按:本案患者年老体弱,致脾肾日虚,气虚湿阻,久郁成热,湿热阻络,故见尿频尿急尿痛,湿热蕴结,侵及三焦,故眠差,胸闷,大便干结。方中以参、芪、术、仲等益肾健脾,淡竹叶、石韦、猪苓等清心通淋。方中柴胡作用有二,一则合参芪补中益气,取甘温除内热义;二则疏肝解郁,疗患者气机不畅,湿热郁结。全方共奏益肾健脾、清利通络、泻热除浊之功,初见成效。二诊加强清利泄浊,疏肝解郁,收效显著。本案另一特点在于患者主诉繁多,尿频尿急尿痛,膝关节疼痛,视物模糊,胸闷,乳腺不适等并见,然孙教授把握其主要病机,以益肾清利、活血和络治之,终收奇效。
4 结语
尿道综合征是一种常见的自限性疾病,但因为其较大的医疗花费和生活质量的下降令患者深受折磨。在排除泌尿系统感染之后只能采取保守治疗,仅仅是用药物去控制症状,但这对于饱受痛苦的患者来说是远远不够的。显然,中医药是一种很好的治疗方法。孙教授认为尿道综合征属“淋证”范畴,病位在膀胱,病因病机与五脏密切相关,故孙教授临证治疗以肾为先,兼顾五脏,培补肾元以治肾,补中益气以治脾,辛散宣肺以治肺,疏清相合以治肝,清心通淋以治心。

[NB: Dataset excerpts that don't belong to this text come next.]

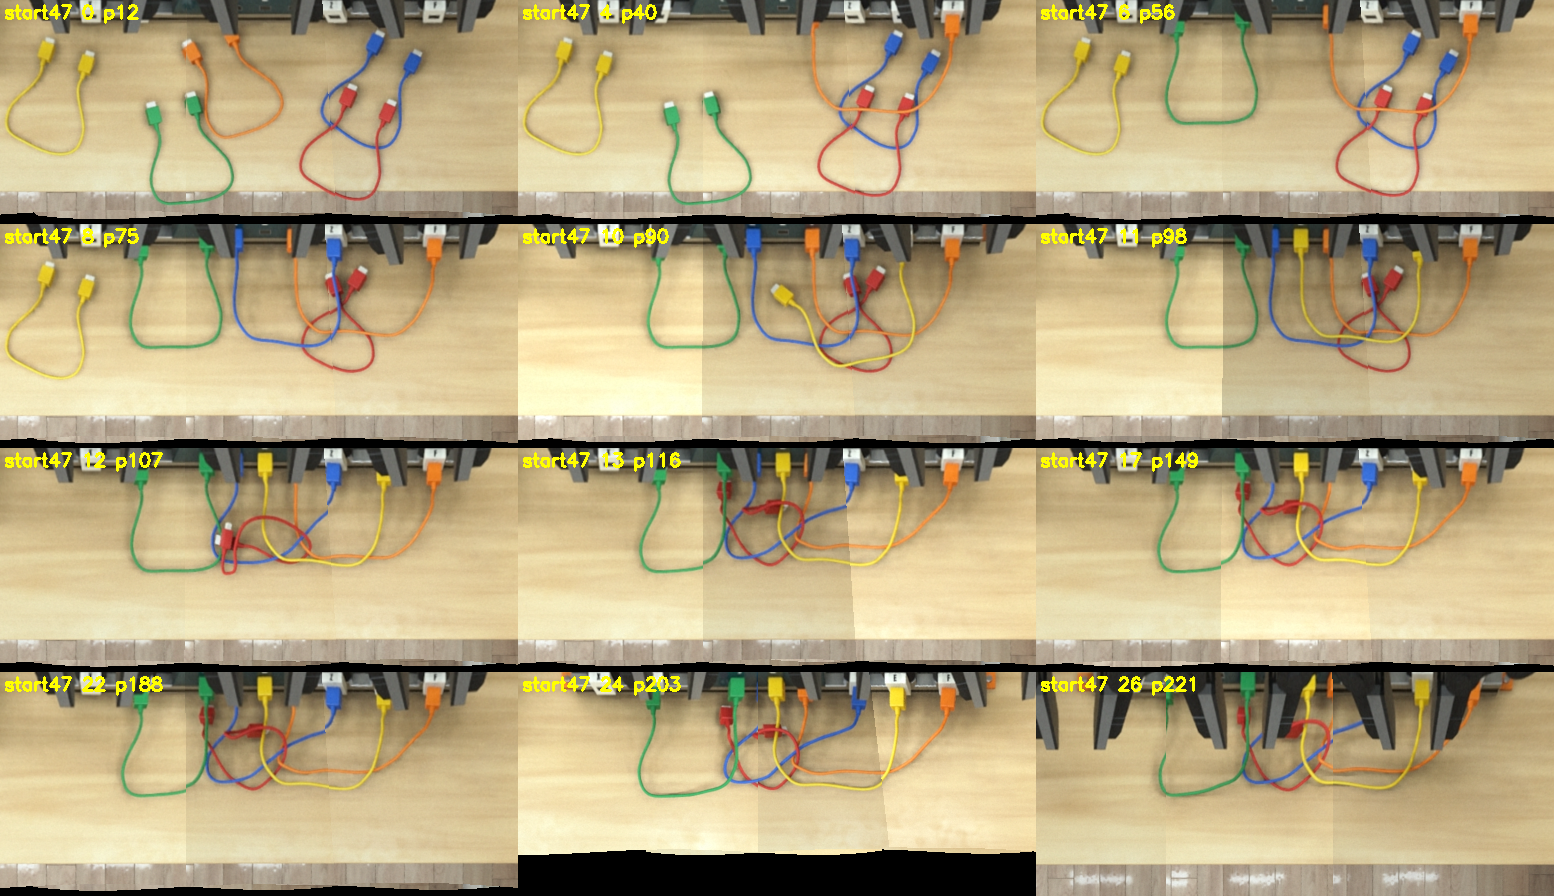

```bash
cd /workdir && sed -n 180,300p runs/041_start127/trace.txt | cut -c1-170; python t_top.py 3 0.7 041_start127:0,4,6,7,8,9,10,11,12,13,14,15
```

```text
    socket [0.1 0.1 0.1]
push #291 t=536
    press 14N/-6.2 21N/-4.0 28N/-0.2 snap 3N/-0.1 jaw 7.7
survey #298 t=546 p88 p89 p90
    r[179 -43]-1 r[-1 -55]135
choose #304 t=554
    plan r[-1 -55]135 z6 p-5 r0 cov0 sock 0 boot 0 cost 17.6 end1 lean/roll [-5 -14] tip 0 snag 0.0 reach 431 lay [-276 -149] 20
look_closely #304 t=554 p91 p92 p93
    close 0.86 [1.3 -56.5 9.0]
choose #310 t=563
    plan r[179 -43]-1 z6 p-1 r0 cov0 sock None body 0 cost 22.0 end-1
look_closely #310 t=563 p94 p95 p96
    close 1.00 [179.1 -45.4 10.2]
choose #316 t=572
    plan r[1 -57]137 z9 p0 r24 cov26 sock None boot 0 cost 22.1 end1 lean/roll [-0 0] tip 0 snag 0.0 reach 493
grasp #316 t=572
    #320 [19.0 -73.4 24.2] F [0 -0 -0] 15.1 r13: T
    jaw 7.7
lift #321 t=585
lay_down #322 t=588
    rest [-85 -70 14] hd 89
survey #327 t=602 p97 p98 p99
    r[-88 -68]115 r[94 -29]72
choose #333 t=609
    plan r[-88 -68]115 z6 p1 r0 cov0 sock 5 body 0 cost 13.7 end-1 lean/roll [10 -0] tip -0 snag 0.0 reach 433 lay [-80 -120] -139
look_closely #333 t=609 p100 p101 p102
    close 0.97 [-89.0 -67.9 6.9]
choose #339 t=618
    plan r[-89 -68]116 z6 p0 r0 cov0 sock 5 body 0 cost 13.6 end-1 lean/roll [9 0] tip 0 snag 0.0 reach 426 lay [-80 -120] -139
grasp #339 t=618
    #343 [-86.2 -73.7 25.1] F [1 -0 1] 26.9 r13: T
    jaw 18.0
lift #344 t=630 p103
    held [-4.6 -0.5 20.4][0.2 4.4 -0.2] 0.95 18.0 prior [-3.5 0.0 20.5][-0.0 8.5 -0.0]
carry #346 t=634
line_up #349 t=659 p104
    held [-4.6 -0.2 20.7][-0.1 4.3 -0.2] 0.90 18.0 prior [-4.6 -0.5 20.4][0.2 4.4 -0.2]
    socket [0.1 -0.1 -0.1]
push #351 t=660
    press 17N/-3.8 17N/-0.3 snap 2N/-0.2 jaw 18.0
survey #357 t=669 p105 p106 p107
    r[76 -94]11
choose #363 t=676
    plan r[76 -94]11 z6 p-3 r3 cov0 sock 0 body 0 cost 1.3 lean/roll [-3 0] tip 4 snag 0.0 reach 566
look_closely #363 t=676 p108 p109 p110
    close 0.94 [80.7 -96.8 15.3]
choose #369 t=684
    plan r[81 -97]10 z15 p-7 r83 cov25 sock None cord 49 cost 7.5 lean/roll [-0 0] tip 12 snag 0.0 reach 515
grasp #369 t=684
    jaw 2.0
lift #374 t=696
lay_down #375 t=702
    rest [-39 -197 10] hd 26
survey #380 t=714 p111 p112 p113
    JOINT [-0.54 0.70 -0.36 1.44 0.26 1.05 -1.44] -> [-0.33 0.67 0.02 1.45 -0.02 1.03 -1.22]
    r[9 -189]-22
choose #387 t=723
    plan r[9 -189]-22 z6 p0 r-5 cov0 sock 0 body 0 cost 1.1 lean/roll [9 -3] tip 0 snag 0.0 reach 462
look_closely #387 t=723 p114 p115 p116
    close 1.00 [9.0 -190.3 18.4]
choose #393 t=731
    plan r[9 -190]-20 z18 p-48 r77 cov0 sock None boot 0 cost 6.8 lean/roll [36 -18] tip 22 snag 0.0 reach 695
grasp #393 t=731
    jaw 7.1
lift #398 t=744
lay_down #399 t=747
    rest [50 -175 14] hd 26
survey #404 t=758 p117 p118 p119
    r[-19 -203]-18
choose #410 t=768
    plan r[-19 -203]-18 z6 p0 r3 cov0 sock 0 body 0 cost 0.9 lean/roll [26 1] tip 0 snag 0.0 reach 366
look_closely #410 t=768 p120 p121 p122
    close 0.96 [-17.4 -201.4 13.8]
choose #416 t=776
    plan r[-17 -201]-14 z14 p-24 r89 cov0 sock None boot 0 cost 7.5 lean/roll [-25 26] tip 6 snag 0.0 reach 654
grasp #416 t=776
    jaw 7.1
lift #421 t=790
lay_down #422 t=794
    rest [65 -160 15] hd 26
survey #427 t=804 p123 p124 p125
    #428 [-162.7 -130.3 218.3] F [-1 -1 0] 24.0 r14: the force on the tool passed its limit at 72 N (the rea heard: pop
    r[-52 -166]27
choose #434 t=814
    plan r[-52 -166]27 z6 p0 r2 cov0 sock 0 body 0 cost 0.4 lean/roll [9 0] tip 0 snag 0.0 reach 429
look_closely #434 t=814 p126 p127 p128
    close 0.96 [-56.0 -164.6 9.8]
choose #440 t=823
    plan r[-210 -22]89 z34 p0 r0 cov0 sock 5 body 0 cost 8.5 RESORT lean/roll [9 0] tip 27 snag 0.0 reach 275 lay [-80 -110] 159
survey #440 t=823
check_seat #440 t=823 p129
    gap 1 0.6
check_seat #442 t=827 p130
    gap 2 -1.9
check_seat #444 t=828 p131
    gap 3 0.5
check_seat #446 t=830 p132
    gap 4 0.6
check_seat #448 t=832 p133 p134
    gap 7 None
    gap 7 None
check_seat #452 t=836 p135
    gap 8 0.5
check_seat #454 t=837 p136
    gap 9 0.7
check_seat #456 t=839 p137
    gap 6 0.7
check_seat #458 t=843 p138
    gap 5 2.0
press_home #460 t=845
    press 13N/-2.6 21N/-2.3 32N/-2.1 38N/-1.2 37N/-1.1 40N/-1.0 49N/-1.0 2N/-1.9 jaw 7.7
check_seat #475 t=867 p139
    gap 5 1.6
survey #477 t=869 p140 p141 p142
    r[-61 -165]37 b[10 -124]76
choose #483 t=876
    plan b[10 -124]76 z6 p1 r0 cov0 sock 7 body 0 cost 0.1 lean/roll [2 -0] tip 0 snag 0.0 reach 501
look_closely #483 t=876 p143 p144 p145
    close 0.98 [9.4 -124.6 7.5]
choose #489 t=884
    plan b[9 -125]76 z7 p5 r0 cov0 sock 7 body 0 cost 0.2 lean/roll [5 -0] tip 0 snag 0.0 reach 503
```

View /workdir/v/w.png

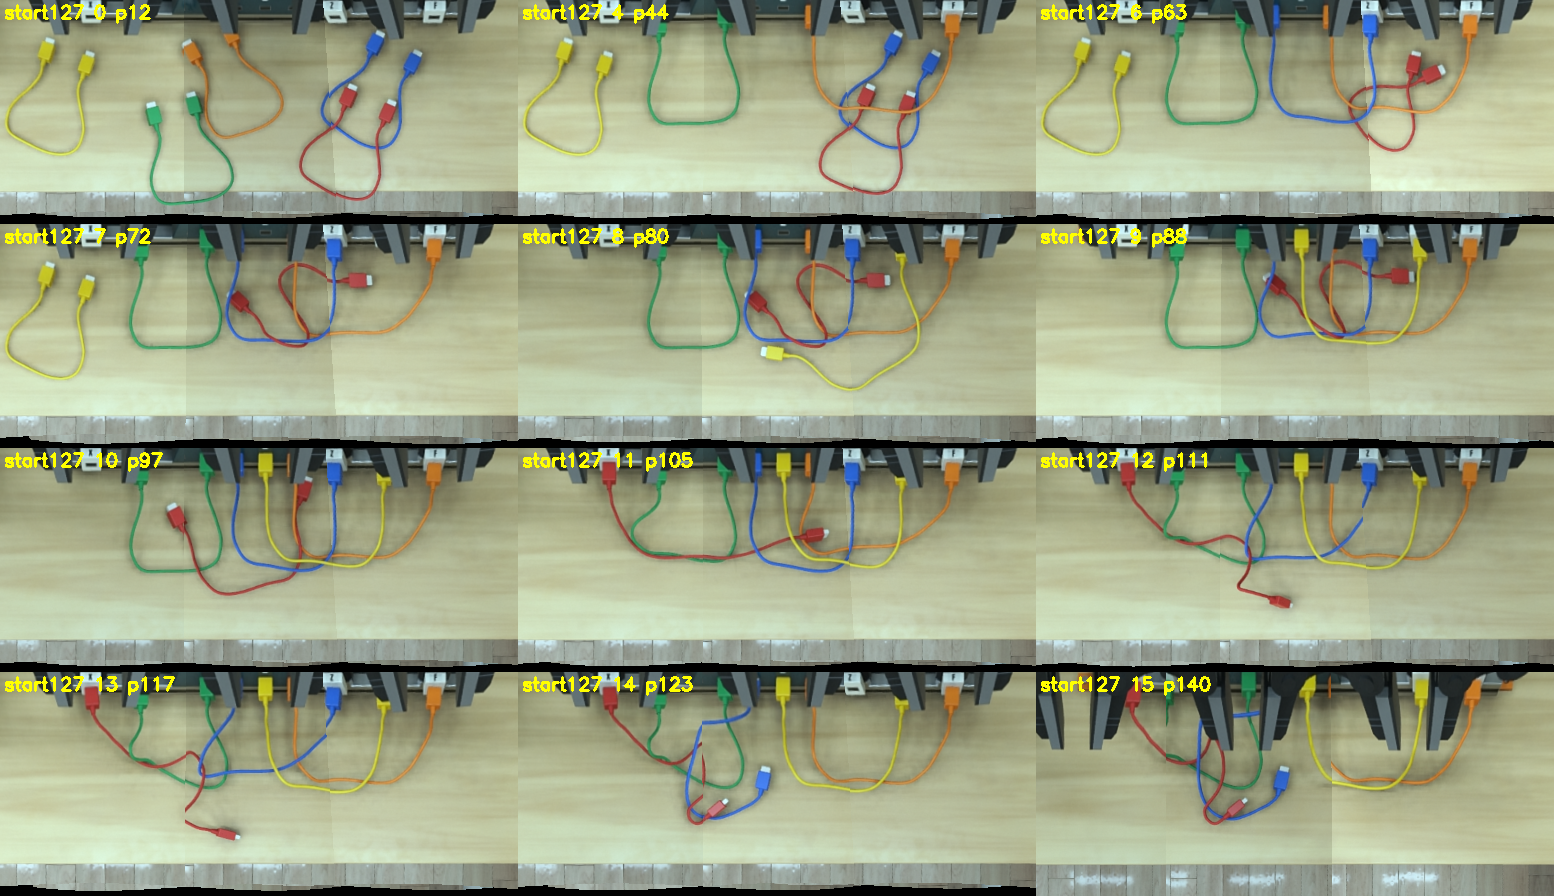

同时孙教授意识到湿热、外寒等病邪与本病发生发展密切相关,故而在治疗时,常贯穿使用清热、温里、解表之法,如佐清热利湿药以除湿热,佐温肾助阳药以除内寒,佐解表散寒药以祛外寒。血瘀是疾病发展到后期的主要病理因素,故而孙教授治疗此病时,常选用补血活血之品,祛瘀以生新。值得注意的是本病因与郁证相关,变证繁多,临床需仔细甄别,并注重心理疏导,如《黄帝内经》言:“告之以其败,语之以其善,导之以其便,开之以其所苦。”